Ernest Everett Just. Wikimedia Commons.
Ernest Everett Just (1883-1941)
Renowned African American scientist (Marine Biologist) from Charleston, SC. Just earned a doctorate in zoology from the University of Chicago in 1916 and established himself as an authority on fertilization. By 1928, Just was undertaking research at such prestigious institutions as the Stazione Zoologica in Italy, the Kaiser-Wilhelm Institut für Biologie in Germany, and the Station Biologique in France. In 1939, Just published Biology of the Cell Surface, a synthesis of much of his life’s work, and Basic Methods for Experiments on Eggs of Marine Animals, a book of experimental advice.
His early education was in a small, segregated school operated by his mother on James Island, the Frederick Deming, Jr. Industrial School. At age twelve, Just enrolled in the teacher training program at the Colored Normal, Industrial, Agricultural and Mechanical College of South Carolina in Orangeburg.
Graduating in 1899, Just left South Carolina to attend the Kimball Union Academy in Meriden, New Hampshire. With diligence, and aided by scholarships, Just enrolled at Dartmouth College, from which he graduated magna cum laude in 1907. As an African American, Just had little opportunity to pursue a career in science. Instead he joined the faculty of Howard University in Washington, D.C., where he taught English, biology, and zoology.
In 1909 he was invited to the prestigious Marine Biological Laboratory at Woods Hole, Massachusetts, where he served as a research assistant. Publishing his first paper in 1912 and receiving the National Association for the Advancement of Colored People’s first Springarn Medal in recognition of his scientific work and “service to his race.”
Just faced racism throughout his life, even with growing international recognition of his work and publications—especially in Europe. Together with frustration and bitterness, no scientific appointments were made available to Just. Of his situation, he once observed, “You see, I have a profession, but no position.” Nevertheless, between 1919 and 1928, he published no fewer than thirty-five scientific articles, primarily on fertilization.

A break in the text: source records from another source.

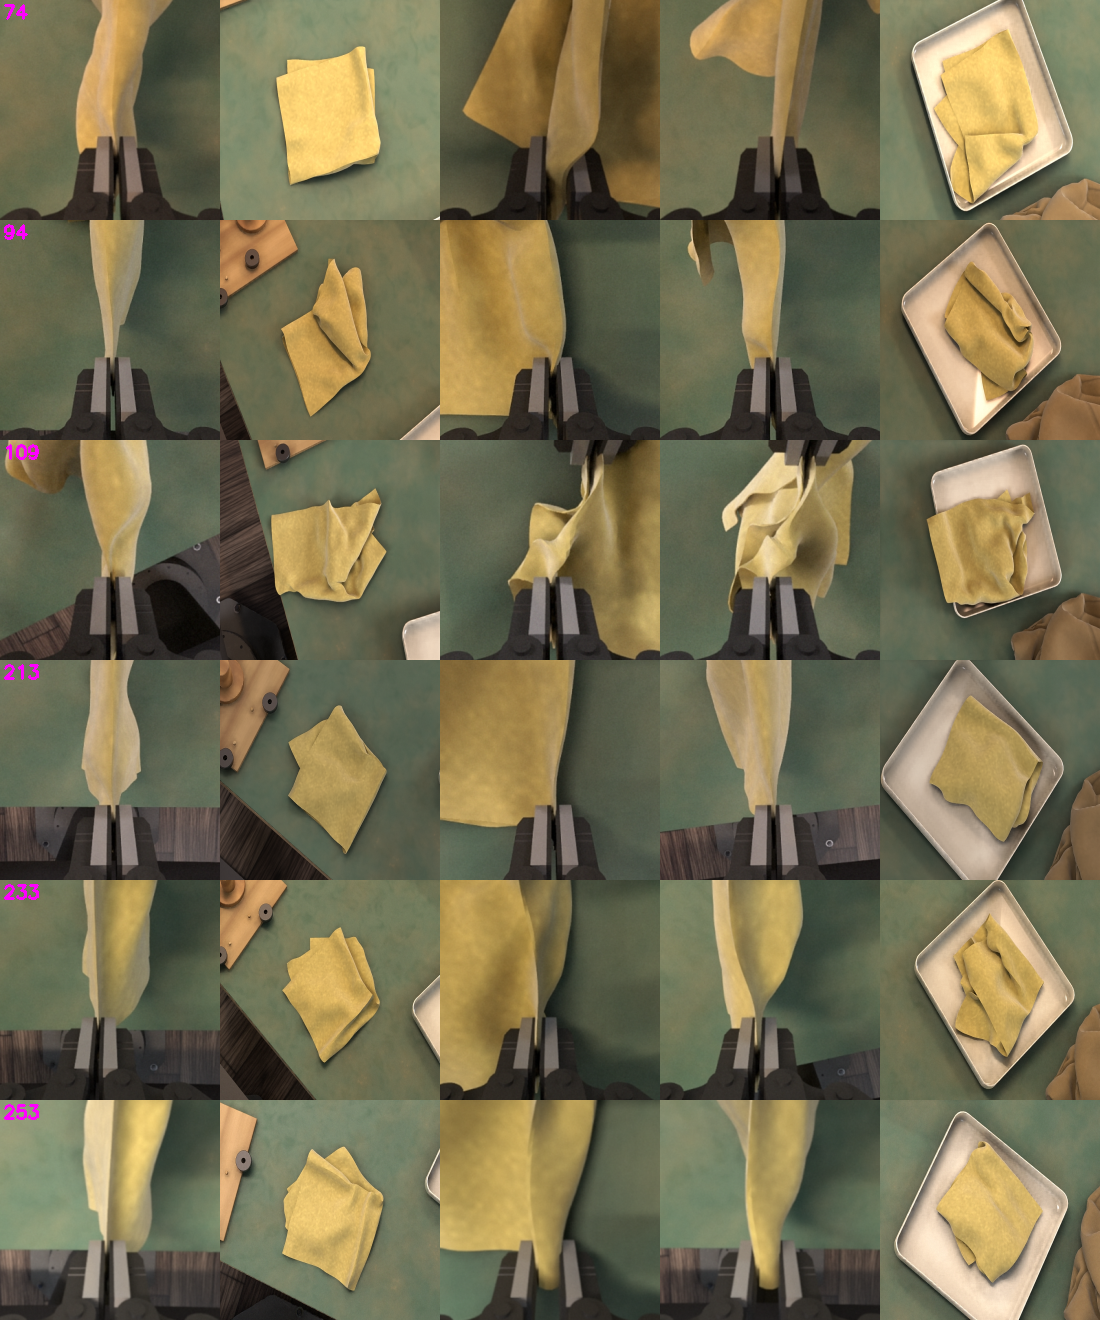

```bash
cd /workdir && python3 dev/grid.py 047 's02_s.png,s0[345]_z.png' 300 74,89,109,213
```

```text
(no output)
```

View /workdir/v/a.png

Just died of pancreatic cancer in Washington, D.C., on October 27, 1941. The distinguished psychiatrist Ben Karpman wrote of his friend’s passing: “Professor Just’s life was the struggle of a soul in pain. Optimism and frustration struggled within him, and optimism lost.”
Manning, Kenneth R. Black Apollo of Science: The Life of Ernest Everett Just. New York: Oxford University Press, 1983.
Wynes, Charles E. “Ernest Everett Just: Marine Biologist, Man Extraordinaire.” Southern Studies 33 (spring 1984): 60–70.